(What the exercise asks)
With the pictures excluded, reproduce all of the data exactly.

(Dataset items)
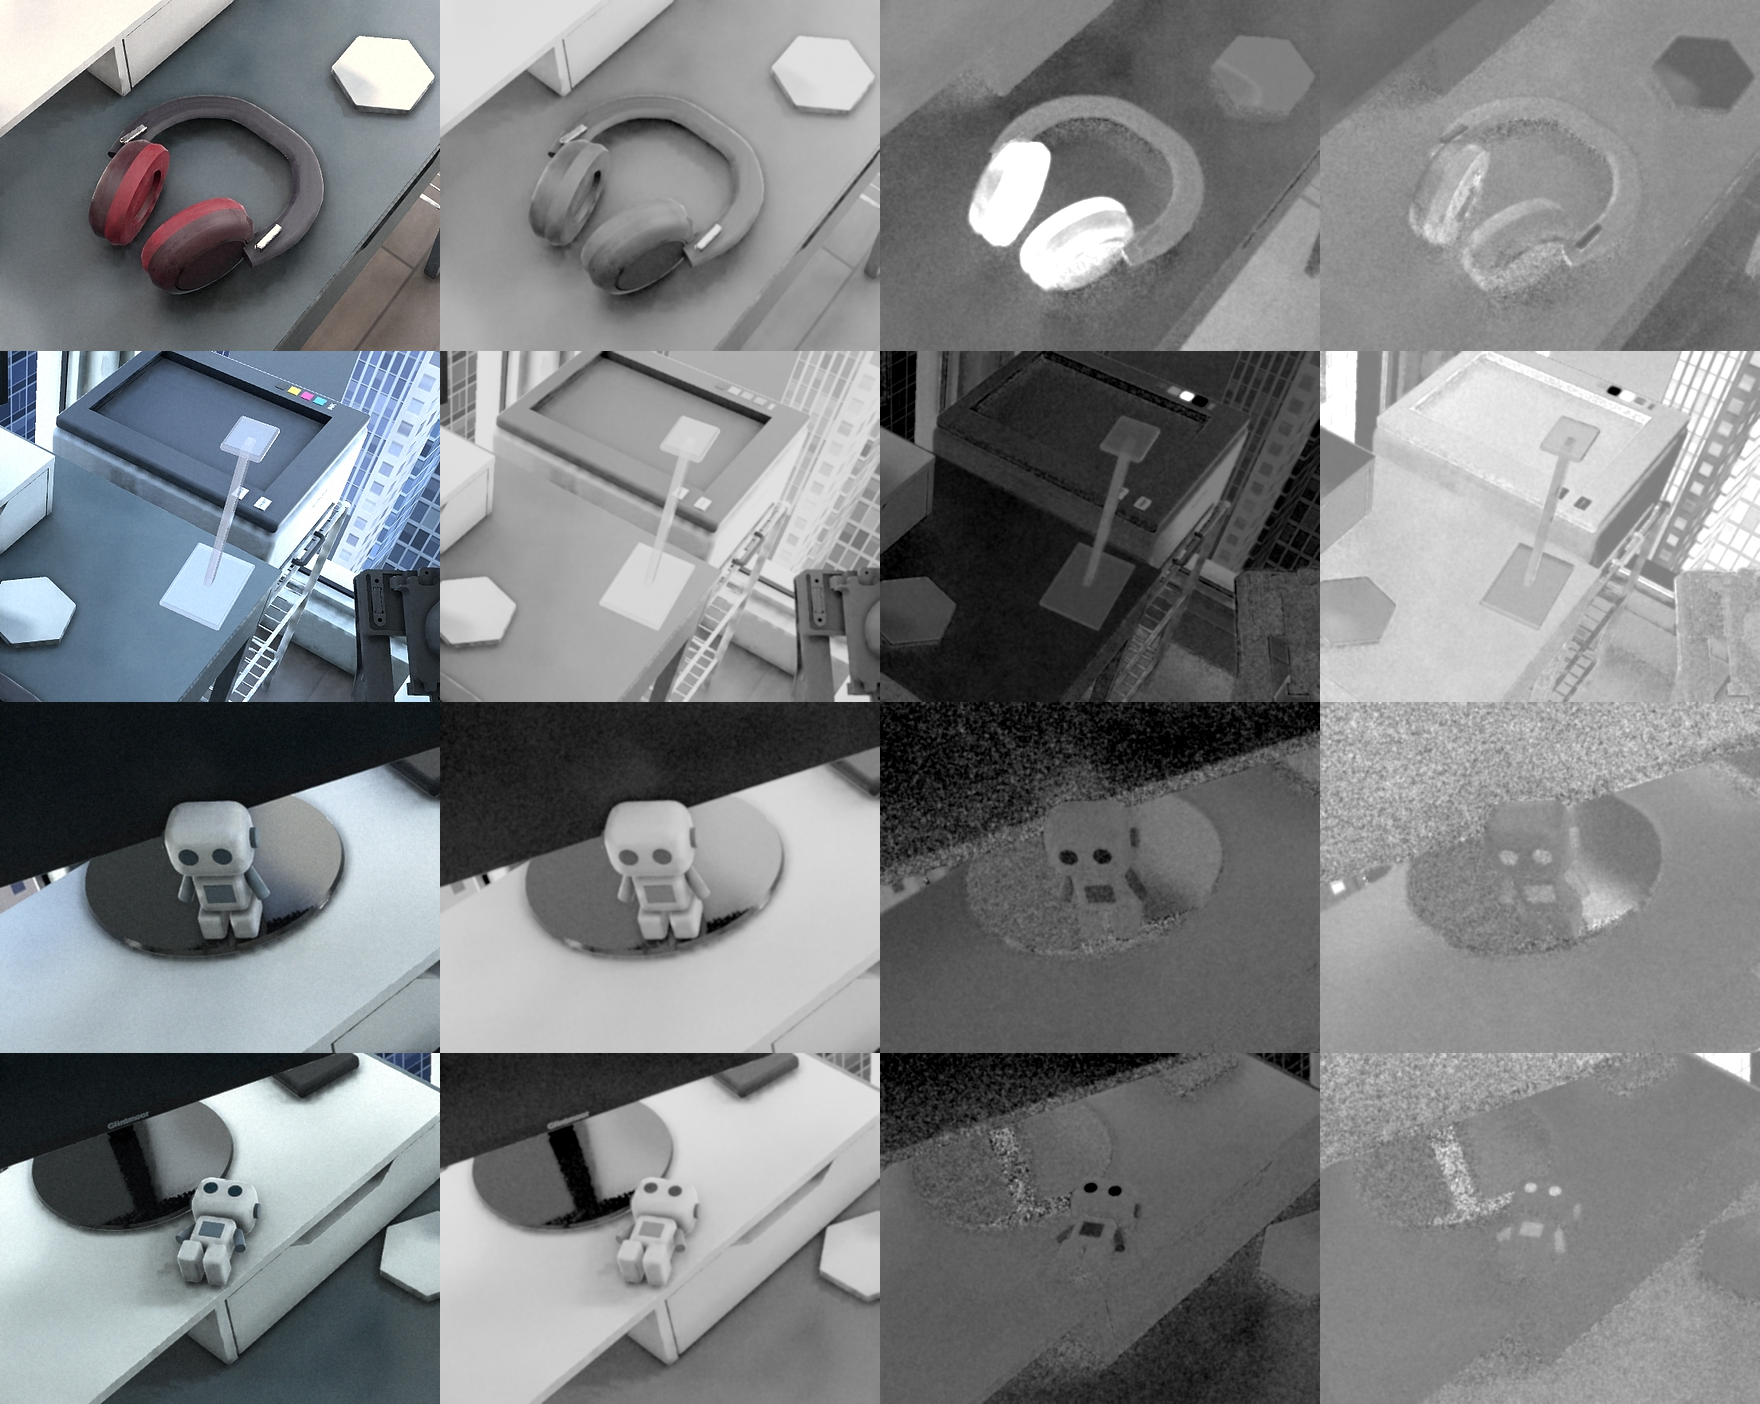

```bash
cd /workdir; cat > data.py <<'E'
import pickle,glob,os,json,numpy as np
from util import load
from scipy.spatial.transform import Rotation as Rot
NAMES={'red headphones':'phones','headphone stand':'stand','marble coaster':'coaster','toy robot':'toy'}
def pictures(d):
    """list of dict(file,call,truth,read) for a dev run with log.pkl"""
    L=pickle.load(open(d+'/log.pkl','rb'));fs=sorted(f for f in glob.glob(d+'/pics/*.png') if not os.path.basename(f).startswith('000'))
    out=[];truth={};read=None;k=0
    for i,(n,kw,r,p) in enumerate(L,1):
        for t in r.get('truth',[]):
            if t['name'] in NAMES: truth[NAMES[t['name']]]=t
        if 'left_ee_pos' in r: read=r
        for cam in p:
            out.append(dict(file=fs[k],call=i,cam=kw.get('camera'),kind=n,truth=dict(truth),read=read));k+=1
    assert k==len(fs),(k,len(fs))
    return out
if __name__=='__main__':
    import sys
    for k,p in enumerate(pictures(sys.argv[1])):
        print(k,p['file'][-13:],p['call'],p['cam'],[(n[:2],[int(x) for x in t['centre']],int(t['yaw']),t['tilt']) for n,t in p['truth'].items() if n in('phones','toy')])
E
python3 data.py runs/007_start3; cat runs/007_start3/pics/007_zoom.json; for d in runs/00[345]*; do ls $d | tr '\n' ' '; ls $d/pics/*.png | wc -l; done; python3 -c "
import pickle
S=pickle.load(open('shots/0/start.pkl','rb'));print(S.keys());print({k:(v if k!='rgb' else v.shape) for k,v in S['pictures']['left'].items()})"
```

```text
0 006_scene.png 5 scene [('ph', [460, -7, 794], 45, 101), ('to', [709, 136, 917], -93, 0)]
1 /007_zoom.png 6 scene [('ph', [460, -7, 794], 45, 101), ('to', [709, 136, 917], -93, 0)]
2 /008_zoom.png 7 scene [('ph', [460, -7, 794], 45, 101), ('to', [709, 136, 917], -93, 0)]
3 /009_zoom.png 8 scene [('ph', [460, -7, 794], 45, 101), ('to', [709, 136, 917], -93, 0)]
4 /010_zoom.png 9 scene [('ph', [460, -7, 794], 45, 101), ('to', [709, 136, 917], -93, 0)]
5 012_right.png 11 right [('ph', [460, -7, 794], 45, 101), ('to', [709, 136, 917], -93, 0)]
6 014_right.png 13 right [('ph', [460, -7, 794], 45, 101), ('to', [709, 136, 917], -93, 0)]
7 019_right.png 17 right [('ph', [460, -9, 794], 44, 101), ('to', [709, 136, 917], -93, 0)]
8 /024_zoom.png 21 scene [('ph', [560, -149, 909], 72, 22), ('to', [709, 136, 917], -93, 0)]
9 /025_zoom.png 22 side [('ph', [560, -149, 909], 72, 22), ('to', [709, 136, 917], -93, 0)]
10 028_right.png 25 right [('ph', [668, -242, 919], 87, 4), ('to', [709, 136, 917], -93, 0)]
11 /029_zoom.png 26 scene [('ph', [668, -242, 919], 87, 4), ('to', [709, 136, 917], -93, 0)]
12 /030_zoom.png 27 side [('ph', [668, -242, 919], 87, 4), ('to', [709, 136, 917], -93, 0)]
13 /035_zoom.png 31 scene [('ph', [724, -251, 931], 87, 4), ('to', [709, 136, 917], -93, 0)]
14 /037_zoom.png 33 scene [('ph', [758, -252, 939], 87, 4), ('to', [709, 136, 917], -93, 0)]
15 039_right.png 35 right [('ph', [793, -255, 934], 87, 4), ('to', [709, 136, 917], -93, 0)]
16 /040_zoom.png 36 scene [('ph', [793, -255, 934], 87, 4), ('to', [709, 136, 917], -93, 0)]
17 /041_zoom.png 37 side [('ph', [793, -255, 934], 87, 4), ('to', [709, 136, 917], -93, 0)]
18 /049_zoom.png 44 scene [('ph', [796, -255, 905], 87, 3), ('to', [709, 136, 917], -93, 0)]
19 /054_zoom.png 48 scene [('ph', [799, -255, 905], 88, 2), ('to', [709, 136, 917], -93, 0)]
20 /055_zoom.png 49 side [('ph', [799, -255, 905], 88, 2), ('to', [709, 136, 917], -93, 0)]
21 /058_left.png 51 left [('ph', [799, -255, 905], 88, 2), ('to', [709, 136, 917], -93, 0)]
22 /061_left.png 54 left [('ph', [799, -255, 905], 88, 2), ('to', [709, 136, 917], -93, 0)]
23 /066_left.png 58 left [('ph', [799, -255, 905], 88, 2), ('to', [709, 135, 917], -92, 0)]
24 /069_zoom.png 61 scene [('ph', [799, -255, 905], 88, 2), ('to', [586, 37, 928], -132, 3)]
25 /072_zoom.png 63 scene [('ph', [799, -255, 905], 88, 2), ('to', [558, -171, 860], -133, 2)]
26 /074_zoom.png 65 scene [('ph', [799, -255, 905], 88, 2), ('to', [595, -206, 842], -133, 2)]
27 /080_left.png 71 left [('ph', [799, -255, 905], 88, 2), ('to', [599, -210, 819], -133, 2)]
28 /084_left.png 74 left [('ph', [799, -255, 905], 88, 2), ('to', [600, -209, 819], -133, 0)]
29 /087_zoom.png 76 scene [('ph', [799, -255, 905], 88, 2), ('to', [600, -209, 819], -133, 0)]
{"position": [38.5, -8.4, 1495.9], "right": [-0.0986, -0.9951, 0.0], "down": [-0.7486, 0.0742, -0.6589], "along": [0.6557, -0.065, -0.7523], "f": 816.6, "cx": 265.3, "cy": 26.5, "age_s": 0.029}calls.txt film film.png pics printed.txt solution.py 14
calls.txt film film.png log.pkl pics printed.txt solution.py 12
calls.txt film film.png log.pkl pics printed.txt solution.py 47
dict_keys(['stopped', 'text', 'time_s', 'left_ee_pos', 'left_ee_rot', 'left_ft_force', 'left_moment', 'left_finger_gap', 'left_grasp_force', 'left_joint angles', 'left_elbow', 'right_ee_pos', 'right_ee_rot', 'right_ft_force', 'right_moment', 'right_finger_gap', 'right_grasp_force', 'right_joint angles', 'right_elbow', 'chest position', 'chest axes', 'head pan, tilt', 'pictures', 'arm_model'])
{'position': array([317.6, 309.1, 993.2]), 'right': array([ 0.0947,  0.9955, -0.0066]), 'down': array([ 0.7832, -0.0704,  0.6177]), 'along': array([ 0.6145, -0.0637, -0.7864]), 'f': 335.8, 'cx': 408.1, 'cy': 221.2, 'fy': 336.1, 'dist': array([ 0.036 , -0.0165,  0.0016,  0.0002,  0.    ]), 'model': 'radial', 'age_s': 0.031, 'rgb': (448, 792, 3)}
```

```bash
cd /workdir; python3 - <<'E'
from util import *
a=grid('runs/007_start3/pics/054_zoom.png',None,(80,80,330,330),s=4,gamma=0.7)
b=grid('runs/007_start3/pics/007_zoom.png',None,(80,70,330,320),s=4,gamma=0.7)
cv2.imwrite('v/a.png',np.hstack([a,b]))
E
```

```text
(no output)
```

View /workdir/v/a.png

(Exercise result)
```bash
cd /workdir; cat > data.py <<'E'
import pickle,glob,os,json,numpy as np
from util import load
from scipy.spatial.transform import Rotation as Rot
NAMES={'red headphones':'phones','headphone stand':'stand','marble coaster':'coaster','toy robot':'toy'}
def pictures(d):
    """list of dict(file,call,truth,read) for a dev run with log.pkl"""
    L=pickle.load(open(d+'/log.pkl','rb'));fs=sorted(f for f in glob.glob(d+'/pics/*.png') if not os.path.basename(f).startswith('000'))
    out=[];truth={};read=None;k=0
    for i,(n,kw,r,p) in enumerate(L,1):
        for t in r.get('truth',[]):
            if t['name'] in NAMES: truth[NAMES[t['name']]]=t
        if 'left_ee_pos' in r: read=r
        for cam in p:
            out.append(dict(file=fs[k],call=i,cam=kw.get('camera'),kind=n,truth=dict(truth),read=read));k+=1
    assert k==len(fs),(k,len(fs))
    return out
if __name__=='__main__':
    import sys
    for k,p in enumerate(pictures(sys.argv[1])):
        print(k,p['file'][-13:],p['call'],p['cam'],[(n[:2],[int(x) for x in t['centre']],int(t['yaw']),t['tilt']) for n,t in p['truth'].items() if n in('phones','toy')])
E
python3 data.py runs/007_start3; cat runs/007_start3/pics/007_zoom.json; for d in runs/00[345]*; do ls $d | tr '\n' ' '; ls $d/pics/*.png | wc -l; done; python3 -c "
import pickle
S=pickle.load(open('shots/0/start.pkl','rb'));print(S.keys());print({k:(v if k!='rgb' else v.shape) for k,v in S['pictures']['left'].items()})"
```

```text
0 006_scene.png 5 scene [('ph', [460, -7, 794], 45, 101), ('to', [709, 136, 917], -93, 0)]
1 /007_zoom.png 6 scene [('ph', [460, -7, 794], 45, 101), ('to', [709, 136, 917], -93, 0)]
2 /008_zoom.png 7 scene [('ph', [460, -7, 794], 45, 101), ('to', [709, 136, 917], -93, 0)]
3 /009_zoom.png 8 scene [('ph', [460, -7, 794], 45, 101), ('to', [709, 136, 917], -93, 0)]
4 /010_zoom.png 9 scene [('ph', [460, -7, 794], 45, 101), ('to', [709, 136, 917], -93, 0)]
5 012_right.png 11 right [('ph', [460, -7, 794], 45, 101), ('to', [709, 136, 917], -93, 0)]
6 014_right.png 13 right [('ph', [460, -7, 794], 45, 101), ('to', [709, 136, 917], -93, 0)]
7 019_right.png 17 right [('ph', [460, -9, 794], 44, 101), ('to', [709, 136, 917], -93, 0)]
8 /024_zoom.png 21 scene [('ph', [560, -149, 909], 72, 22), ('to', [709, 136, 917], -93, 0)]
9 /025_zoom.png 22 side [('ph', [560, -149, 909], 72, 22), ('to', [709, 136, 917], -93, 0)]
10 028_right.png 25 right [('ph', [668, -242, 919], 87, 4), ('to', [709, 136, 917], -93, 0)]
11 /029_zoom.png 26 scene [('ph', [668, -242, 919], 87, 4), ('to', [709, 136, 917], -93, 0)]
12 /030_zoom.png 27 side [('ph', [668, -242, 919], 87, 4), ('to', [709, 136, 917], -93, 0)]
13 /035_zoom.png 31 scene [('ph', [724, -251, 931], 87, 4), ('to', [709, 136, 917], -93, 0)]
14 /037_zoom.png 33 scene [('ph', [758, -252, 939], 87, 4), ('to', [709, 136, 917], -93, 0)]
15 039_right.png 35 right [('ph', [793, -255, 934], 87, 4), ('to', [709, 136, 917], -93, 0)]
16 /040_zoom.png 36 scene [('ph', [793, -255, 934], 87, 4), ('to', [709, 136, 917], -93, 0)]
17 /041_zoom.png 37 side [('ph', [793, -255, 934], 87, 4), ('to', [709, 136, 917], -93, 0)]
18 /049_zoom.png 44 scene [('ph', [796, -255, 905], 87, 3), ('to', [709, 136, 917], -93, 0)]
19 /054_zoom.png 48 scene [('ph', [799, -255, 905], 88, 2), ('to', [709, 136, 917], -93, 0)]
20 /055_zoom.png 49 side [('ph', [799, -255, 905], 88, 2), ('to', [709, 136, 917], -93, 0)]
21 /058_left.png 51 left [('ph', [799, -255, 905], 88, 2), ('to', [709, 136, 917], -93, 0)]
22 /061_left.png 54 left [('ph', [799, -255, 905], 88, 2), ('to', [709, 136, 917], -93, 0)]
23 /066_left.png 58 left [('ph', [799, -255, 905], 88, 2), ('to', [709, 135, 917], -92, 0)]
24 /069_zoom.png 61 scene [('ph', [799, -255, 905], 88, 2), ('to', [586, 37, 928], -132, 3)]
25 /072_zoom.png 63 scene [('ph', [799, -255, 905], 88, 2), ('to', [558, -171, 860], -133, 2)]
26 /074_zoom.png 65 scene [('ph', [799, -255, 905], 88, 2), ('to', [595, -206, 842], -133, 2)]
27 /080_left.png 71 left [('ph', [799, -255, 905], 88, 2), ('to', [599, -210, 819], -133, 2)]
28 /084_left.png 74 left [('ph', [799, -255, 905], 88, 2), ('to', [600, -209, 819], -133, 0)]
29 /087_zoom.png 76 scene [('ph', [799, -255, 905], 88, 2), ('to', [600, -209, 819], -133, 0)]
{"position": [38.5, -8.4, 1495.9], "right": [-0.0986, -0.9951, 0.0], "down": [-0.7486, 0.0742, -0.6589], "along": [0.6557, -0.065, -0.7523], "f": 816.6, "cx": 265.3, "cy": 26.5, "age_s": 0.029}calls.txt film film.png pics printed.txt solution.py 14
calls.txt film film.png log.pkl pics printed.txt solution.py 12
calls.txt film film.png log.pkl pics printed.txt solution.py 47
dict_keys(['stopped', 'text', 'time_s', 'left_ee_pos', 'left_ee_rot', 'left_ft_force', 'left_moment', 'left_finger_gap', 'left_grasp_force', 'left_joint angles', 'left_elbow', 'right_ee_pos', 'right_ee_rot', 'right_ft_force', 'right_moment', 'right_finger_gap', 'right_grasp_force', 'right_joint angles', 'right_elbow', 'chest position', 'chest axes', 'head pan, tilt', 'pictures', 'arm_model'])
{'position': array([317.6, 309.1, 993.2]), 'right': array([ 0.0947,  0.9955, -0.0066]), 'down': array([ 0.7832, -0.0704,  0.6177]), 'along': array([ 0.6145, -0.0637, -0.7864]), 'f': 335.8, 'cx': 408.1, 'cy': 221.2, 'fy': 336.1, 'dist': array([ 0.036 , -0.0165,  0.0016,  0.0002,  0.    ]), 'model': 'radial', 'age_s': 0.031, 'rgb': (448, 792, 3)}
```

```bash
cd /workdir; python3 - <<'E'
from util import *
a=grid('runs/007_start3/pics/054_zoom.png',None,(80,80,330,330),s=4,gamma=0.7)
b=grid('runs/007_start3/pics/007_zoom.png',None,(80,70,330,320),s=4,gamma=0.7)
cv2.imwrite('v/a.png',np.hstack([a,b]))
E
```

```text
(no output)
```

View /workdir/v/a.png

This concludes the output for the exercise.